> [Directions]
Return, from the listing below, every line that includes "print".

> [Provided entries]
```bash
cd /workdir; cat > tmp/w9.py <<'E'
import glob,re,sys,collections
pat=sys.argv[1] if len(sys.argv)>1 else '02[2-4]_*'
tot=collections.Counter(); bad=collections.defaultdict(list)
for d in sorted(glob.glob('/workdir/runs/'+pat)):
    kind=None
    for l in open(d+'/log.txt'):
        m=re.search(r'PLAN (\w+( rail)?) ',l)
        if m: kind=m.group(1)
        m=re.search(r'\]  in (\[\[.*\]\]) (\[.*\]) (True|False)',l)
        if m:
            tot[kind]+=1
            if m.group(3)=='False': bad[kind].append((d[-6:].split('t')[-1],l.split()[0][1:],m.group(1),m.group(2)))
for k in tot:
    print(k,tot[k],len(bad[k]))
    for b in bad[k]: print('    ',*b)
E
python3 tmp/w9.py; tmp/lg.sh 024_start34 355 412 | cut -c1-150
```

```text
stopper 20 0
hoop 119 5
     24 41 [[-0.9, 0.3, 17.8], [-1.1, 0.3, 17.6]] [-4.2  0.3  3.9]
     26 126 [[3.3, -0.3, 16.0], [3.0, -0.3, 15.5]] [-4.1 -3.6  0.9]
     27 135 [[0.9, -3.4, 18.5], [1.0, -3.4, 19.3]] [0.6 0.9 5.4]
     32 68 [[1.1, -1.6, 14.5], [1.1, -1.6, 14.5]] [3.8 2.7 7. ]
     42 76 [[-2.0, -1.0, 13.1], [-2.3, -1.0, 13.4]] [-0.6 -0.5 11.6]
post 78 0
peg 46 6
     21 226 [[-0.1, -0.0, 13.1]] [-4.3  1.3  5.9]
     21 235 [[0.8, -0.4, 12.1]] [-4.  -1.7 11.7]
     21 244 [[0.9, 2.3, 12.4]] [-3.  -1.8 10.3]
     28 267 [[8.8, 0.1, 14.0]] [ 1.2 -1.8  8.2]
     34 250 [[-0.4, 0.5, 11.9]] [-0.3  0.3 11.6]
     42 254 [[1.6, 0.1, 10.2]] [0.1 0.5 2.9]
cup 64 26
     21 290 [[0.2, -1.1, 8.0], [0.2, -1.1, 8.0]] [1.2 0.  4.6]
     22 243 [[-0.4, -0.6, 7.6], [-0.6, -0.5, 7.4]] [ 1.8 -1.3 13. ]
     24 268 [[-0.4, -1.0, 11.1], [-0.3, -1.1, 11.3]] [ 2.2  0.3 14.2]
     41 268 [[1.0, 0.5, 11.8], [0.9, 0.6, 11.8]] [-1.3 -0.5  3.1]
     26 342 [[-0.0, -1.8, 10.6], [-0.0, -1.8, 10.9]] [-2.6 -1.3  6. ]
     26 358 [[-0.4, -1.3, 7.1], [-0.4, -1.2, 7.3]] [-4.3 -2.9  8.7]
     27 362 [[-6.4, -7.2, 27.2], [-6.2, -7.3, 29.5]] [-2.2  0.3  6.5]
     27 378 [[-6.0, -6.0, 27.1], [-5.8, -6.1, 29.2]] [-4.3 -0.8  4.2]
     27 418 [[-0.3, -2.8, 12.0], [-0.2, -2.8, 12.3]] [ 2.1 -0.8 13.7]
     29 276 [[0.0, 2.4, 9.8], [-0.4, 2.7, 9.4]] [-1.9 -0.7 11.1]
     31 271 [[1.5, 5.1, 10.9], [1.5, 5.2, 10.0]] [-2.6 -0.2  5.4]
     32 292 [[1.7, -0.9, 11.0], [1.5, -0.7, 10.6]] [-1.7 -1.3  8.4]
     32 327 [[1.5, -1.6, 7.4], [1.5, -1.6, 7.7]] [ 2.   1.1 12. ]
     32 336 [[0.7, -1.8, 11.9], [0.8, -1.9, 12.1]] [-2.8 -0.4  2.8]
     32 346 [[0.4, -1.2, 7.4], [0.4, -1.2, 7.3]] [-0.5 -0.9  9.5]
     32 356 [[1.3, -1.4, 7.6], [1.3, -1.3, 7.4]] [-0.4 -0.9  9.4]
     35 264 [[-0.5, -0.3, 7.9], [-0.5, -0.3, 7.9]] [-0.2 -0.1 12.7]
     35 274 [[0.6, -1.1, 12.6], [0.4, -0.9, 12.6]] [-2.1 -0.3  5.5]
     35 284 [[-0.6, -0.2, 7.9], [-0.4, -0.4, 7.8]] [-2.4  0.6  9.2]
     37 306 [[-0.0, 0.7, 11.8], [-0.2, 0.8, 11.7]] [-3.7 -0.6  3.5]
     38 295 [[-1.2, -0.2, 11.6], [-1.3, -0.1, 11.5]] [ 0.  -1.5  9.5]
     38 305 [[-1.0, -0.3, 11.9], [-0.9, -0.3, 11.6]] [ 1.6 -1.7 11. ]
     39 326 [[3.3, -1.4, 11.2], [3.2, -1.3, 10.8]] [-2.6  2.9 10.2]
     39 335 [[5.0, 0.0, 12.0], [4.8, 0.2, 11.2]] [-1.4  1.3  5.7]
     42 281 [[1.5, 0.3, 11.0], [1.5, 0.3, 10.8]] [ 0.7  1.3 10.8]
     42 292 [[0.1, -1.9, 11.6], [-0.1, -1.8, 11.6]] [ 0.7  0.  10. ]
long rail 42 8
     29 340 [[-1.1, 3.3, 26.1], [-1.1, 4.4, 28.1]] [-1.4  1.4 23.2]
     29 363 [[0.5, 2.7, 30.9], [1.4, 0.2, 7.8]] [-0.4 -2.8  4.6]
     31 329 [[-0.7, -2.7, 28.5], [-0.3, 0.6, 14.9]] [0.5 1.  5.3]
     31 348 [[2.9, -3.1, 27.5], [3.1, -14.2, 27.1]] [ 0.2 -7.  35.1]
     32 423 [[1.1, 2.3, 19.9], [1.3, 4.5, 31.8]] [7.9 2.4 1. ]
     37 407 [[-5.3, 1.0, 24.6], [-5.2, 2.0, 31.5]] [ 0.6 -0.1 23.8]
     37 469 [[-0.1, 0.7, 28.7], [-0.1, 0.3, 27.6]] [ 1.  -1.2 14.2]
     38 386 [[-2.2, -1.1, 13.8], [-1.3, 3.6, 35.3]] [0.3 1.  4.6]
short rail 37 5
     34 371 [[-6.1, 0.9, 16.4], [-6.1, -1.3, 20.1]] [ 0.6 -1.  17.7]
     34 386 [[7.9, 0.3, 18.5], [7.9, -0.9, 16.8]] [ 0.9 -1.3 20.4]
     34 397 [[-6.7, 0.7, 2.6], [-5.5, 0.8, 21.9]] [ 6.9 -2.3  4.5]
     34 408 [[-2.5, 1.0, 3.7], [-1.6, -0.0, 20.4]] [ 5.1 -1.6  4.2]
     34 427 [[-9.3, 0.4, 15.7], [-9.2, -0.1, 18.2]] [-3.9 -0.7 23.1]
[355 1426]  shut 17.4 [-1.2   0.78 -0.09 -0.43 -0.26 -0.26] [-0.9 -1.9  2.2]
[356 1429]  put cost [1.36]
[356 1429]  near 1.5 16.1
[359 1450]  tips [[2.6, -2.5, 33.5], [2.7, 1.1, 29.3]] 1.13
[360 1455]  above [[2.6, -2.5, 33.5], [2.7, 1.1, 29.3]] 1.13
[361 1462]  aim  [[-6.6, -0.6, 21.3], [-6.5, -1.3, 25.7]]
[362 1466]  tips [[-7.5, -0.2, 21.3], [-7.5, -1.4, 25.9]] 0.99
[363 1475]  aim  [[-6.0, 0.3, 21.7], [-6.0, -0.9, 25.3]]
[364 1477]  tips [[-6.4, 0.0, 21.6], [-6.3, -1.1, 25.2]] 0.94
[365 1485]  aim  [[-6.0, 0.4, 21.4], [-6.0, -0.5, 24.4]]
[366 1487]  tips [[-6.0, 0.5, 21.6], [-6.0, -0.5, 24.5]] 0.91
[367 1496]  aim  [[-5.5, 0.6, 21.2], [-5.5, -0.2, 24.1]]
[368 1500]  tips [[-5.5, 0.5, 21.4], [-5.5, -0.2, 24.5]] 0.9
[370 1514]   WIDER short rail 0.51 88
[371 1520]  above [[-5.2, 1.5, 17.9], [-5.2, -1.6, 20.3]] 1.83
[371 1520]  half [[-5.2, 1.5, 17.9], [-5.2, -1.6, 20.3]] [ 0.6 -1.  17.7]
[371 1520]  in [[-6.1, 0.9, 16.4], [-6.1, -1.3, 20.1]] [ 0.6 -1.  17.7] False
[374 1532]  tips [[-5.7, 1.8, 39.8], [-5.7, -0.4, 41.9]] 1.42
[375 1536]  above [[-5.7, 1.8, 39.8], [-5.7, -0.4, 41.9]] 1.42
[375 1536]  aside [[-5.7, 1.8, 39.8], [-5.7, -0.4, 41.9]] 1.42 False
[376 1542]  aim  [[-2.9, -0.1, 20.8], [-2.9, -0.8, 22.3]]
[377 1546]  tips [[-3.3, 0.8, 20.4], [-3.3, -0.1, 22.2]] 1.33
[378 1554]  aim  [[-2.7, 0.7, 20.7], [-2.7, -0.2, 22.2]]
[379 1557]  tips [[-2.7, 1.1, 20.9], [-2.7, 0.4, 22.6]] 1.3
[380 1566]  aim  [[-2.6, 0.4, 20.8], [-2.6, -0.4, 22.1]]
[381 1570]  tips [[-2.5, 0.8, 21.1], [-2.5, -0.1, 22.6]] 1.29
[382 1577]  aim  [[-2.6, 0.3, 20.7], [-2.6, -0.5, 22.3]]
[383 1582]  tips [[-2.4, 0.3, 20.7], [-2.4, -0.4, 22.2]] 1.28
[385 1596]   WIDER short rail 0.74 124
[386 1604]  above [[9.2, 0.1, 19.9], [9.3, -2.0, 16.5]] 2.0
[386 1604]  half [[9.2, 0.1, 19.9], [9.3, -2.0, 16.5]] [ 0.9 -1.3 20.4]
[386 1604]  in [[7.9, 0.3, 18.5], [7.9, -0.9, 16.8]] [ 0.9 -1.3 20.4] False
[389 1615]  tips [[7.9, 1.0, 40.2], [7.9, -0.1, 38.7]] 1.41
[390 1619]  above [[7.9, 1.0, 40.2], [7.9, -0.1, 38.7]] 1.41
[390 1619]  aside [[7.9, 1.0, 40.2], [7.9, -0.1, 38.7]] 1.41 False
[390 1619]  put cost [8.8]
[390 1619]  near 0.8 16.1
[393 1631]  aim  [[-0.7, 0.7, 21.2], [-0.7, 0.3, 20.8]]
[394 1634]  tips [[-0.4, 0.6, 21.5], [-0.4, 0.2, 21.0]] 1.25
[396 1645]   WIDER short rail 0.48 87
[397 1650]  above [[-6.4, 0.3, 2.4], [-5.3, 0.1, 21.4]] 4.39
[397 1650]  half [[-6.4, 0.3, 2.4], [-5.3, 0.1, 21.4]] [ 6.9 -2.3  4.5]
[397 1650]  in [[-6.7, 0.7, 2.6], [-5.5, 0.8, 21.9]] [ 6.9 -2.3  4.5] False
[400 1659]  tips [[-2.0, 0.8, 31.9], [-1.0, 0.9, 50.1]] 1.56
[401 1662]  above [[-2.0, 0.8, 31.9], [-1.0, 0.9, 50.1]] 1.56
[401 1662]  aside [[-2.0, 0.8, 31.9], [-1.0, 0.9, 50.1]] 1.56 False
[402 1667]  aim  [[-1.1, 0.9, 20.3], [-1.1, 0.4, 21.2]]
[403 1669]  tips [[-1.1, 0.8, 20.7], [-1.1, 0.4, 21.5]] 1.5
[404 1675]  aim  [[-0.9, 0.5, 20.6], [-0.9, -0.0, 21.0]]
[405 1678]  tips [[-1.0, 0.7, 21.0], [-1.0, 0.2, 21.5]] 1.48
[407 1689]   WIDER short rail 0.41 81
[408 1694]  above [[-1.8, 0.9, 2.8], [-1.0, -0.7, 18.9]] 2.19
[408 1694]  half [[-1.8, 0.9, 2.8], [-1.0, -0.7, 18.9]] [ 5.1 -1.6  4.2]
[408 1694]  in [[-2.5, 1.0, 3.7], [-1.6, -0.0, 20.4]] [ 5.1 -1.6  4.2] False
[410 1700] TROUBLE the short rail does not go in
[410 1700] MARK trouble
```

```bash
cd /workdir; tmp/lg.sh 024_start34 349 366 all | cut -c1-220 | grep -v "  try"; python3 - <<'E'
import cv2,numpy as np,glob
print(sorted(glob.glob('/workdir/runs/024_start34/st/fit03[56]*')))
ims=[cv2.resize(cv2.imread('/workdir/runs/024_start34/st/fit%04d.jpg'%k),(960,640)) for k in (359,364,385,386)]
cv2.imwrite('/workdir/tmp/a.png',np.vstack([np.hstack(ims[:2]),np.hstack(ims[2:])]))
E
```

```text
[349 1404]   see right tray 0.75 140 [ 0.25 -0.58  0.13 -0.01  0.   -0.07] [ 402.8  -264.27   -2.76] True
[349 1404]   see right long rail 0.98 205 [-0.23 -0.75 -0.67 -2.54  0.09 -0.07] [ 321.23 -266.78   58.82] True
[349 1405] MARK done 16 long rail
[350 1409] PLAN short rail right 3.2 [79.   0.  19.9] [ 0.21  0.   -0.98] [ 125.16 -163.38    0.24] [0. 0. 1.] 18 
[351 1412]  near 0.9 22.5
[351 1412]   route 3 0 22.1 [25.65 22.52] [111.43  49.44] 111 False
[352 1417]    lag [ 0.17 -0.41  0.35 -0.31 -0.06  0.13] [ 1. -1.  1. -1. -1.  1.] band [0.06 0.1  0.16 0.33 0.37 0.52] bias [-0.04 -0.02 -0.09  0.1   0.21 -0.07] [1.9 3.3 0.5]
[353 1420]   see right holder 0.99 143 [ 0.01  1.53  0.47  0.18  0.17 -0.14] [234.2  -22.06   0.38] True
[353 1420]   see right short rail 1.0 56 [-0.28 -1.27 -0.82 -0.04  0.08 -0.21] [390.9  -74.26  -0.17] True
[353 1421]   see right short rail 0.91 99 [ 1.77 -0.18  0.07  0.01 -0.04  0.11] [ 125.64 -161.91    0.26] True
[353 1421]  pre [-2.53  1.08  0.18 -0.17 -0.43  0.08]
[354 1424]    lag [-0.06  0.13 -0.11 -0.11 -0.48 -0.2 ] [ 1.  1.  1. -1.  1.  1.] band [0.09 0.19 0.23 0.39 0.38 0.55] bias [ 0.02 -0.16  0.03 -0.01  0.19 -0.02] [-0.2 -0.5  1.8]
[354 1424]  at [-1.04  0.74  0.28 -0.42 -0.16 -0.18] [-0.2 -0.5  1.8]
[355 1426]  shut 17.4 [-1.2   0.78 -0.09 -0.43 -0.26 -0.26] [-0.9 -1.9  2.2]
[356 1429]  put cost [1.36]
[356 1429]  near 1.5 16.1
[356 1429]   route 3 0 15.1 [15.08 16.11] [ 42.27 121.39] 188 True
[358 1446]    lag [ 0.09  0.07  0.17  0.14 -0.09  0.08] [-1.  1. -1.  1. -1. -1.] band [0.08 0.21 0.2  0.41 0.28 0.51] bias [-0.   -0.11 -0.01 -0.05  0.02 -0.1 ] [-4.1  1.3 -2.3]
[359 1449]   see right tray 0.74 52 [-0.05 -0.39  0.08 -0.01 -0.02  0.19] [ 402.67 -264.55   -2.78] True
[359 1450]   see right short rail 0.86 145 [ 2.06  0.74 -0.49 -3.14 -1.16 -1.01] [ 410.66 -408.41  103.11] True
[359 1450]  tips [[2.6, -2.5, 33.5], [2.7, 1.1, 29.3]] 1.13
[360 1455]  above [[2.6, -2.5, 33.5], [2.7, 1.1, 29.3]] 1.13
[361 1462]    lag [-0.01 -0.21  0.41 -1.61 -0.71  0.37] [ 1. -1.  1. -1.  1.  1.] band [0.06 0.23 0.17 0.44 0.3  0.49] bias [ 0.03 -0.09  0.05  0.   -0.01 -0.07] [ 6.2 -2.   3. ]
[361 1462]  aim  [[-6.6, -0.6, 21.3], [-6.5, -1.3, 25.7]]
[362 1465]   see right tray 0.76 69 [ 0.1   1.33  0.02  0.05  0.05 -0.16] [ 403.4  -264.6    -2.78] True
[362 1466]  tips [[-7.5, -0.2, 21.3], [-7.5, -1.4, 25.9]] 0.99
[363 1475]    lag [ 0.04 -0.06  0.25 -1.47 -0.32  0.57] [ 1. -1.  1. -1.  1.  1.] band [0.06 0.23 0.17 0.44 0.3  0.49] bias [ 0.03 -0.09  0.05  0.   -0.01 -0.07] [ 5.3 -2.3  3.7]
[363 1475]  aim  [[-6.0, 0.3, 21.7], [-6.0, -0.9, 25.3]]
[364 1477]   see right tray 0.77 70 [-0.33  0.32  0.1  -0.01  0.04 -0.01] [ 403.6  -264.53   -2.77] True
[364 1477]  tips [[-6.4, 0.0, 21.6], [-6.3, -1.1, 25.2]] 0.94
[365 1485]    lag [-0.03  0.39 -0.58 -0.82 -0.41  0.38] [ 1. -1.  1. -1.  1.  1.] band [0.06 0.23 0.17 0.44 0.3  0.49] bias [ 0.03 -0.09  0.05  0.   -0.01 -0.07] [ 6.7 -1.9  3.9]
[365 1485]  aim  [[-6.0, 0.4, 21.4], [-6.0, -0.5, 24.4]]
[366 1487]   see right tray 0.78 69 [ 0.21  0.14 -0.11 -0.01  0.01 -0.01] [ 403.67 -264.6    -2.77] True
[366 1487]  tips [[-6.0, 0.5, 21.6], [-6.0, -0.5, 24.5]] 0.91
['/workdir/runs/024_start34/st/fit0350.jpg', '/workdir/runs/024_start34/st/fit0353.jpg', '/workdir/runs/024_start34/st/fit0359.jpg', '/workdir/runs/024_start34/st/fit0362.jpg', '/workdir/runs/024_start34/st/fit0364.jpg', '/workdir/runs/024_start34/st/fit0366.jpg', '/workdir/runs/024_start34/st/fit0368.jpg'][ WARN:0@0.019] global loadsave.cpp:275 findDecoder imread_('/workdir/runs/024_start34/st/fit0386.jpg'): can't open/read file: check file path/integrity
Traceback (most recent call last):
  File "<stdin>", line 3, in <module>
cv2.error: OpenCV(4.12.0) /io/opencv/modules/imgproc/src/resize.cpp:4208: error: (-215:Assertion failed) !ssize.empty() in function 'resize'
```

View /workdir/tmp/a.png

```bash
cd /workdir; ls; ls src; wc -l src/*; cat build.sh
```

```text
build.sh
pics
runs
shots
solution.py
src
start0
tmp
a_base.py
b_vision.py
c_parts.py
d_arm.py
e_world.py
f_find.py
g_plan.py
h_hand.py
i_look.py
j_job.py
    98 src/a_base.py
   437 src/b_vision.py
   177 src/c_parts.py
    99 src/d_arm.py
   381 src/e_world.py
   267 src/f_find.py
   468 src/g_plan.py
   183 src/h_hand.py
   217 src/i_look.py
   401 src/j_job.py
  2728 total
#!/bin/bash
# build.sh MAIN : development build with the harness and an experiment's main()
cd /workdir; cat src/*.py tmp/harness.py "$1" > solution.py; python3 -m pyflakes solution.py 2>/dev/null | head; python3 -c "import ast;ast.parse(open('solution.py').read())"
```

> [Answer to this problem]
    print(k,tot[k],len(bad[k]))
    for b in bad[k]: print('    ',*b)
print(sorted(glob.glob('/workdir/runs/024_start34/st/fit03[56]*')))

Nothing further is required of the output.